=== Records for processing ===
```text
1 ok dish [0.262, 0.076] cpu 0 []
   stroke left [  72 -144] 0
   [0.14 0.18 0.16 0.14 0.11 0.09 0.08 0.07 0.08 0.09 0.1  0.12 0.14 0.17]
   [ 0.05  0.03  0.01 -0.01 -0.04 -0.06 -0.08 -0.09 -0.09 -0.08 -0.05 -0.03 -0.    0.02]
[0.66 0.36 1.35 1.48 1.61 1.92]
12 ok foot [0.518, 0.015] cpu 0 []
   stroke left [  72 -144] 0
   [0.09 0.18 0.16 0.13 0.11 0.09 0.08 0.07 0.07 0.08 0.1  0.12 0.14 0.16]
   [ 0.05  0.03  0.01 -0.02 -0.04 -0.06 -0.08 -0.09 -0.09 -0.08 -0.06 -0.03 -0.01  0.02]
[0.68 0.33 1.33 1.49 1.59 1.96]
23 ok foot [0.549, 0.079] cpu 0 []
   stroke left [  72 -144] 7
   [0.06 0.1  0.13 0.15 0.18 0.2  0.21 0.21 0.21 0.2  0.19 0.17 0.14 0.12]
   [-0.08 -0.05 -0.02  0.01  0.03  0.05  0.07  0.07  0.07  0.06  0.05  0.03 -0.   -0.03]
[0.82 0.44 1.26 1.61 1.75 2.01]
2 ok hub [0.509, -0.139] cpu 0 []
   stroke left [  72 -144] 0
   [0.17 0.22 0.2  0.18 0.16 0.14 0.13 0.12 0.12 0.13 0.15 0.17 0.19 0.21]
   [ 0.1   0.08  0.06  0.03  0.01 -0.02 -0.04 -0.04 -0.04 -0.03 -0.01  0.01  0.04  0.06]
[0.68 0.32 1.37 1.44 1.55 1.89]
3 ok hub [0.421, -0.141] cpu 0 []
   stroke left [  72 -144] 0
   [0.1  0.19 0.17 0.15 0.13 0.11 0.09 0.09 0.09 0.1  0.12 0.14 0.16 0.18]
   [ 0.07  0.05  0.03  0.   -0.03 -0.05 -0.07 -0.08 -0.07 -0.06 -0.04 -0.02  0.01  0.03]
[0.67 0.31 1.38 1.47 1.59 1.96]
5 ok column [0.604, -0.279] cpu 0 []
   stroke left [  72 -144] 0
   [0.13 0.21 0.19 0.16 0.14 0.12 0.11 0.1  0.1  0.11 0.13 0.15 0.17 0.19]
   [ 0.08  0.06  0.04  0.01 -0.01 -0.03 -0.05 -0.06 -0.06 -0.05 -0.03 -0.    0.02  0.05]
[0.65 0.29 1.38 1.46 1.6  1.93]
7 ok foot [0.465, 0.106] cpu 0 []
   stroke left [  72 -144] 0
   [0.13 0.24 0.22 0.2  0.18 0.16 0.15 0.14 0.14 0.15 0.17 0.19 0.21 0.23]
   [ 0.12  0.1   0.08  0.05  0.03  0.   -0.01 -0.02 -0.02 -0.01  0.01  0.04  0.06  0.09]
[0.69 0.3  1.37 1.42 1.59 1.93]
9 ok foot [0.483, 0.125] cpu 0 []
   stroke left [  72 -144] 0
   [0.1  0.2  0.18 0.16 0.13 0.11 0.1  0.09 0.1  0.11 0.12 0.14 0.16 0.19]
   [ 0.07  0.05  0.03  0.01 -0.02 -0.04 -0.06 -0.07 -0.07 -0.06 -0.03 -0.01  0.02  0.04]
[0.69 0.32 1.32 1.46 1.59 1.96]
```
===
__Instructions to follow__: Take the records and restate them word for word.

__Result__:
```text
1 ok dish [0.262, 0.076] cpu 0 []
   stroke left [  72 -144] 0
   [0.14 0.18 0.16 0.14 0.11 0.09 0.08 0.07 0.08 0.09 0.1  0.12 0.14 0.17]
   [ 0.05  0.03  0.01 -0.01 -0.04 -0.06 -0.08 -0.09 -0.09 -0.08 -0.05 -0.03 -0.    0.02]
[0.66 0.36 1.35 1.48 1.61 1.92]
12 ok foot [0.518, 0.015] cpu 0 []
   stroke left [  72 -144] 0
   [0.09 0.18 0.16 0.13 0.11 0.09 0.08 0.07 0.07 0.08 0.1  0.12 0.14 0.16]
   [ 0.05  0.03  0.01 -0.02 -0.04 -0.06 -0.08 -0.09 -0.09 -0.08 -0.06 -0.03 -0.01  0.02]
[0.68 0.33 1.33 1.49 1.59 1.96]
23 ok foot [0.549, 0.079] cpu 0 []
   stroke left [  72 -144] 7
   [0.06 0.1  0.13 0.15 0.18 0.2  0.21 0.21 0.21 0.2  0.19 0.17 0.14 0.12]
   [-0.08 -0.05 -0.02  0.01  0.03  0.05  0.07  0.07  0.07  0.06  0.05  0.03 -0.   -0.03]
[0.82 0.44 1.26 1.61 1.75 2.01]
2 ok hub [0.509, -0.139] cpu 0 []
   stroke left [  72 -144] 0
   [0.17 0.22 0.2  0.18 0.16 0.14 0.13 0.12 0.12 0.13 0.15 0.17 0.19 0.21]
   [ 0.1   0.08  0.06  0.03  0.01 -0.02 -0.04 -0.04 -0.04 -0.03 -0.01  0.01  0.04  0.06]
[0.68 0.32 1.37 1.44 1.55 1.89]
3 ok hub [0.421, -0.141] cpu 0 []
   stroke left [  72 -144] 0
   [0.1  0.19 0.17 0.15 0.13 0.11 0.09 0.09 0.09 0.1  0.12 0.14 0.16 0.18]
   [ 0.07  0.05  0.03  0.   -0.03 -0.05 -0.07 -0.08 -0.07 -0.06 -0.04 -0.02  0.01  0.03]
[0.67 0.31 1.38 1.47 1.59 1.96]
5 ok column [0.604, -0.279] cpu 0 []
   stroke left [  72 -144] 0
   [0.13 0.21 0.19 0.16 0.14 0.12 0.11 0.1  0.1  0.11 0.13 0.15 0.17 0.19]
   [ 0.08  0.06  0.04  0.01 -0.01 -0.03 -0.05 -0.06 -0.06 -0.05 -0.03 -0.    0.02  0.05]
[0.65 0.29 1.38 1.46 1.6  1.93]
7 ok foot [0.465, 0.106] cpu 0 []
   stroke left [  72 -144] 0
   [0.13 0.24 0.22 0.2  0.18 0.16 0.15 0.14 0.14 0.15 0.17 0.19 0.21 0.23]
   [ 0.12  0.1   0.08  0.05  0.03  0.   -0.01 -0.02 -0.02 -0.01  0.01  0.04  0.06  0.09]
[0.69 0.3  1.37 1.42 1.59 1.93]
9 ok foot [0.483, 0.125] cpu 0 []
   stroke left [  72 -144] 0
   [0.1  0.2  0.18 0.16 0.13 0.11 0.1  0.09 0.1  0.11 0.12 0.14 0.16 0.19]
   [ 0.07  0.05  0.03  0.01 -0.02 -0.04 -0.06 -0.07 -0.07 -0.06 -0.03 -0.01  0.02  0.04]
[0.69 0.32 1.32 1.46 1.59 1.96]
```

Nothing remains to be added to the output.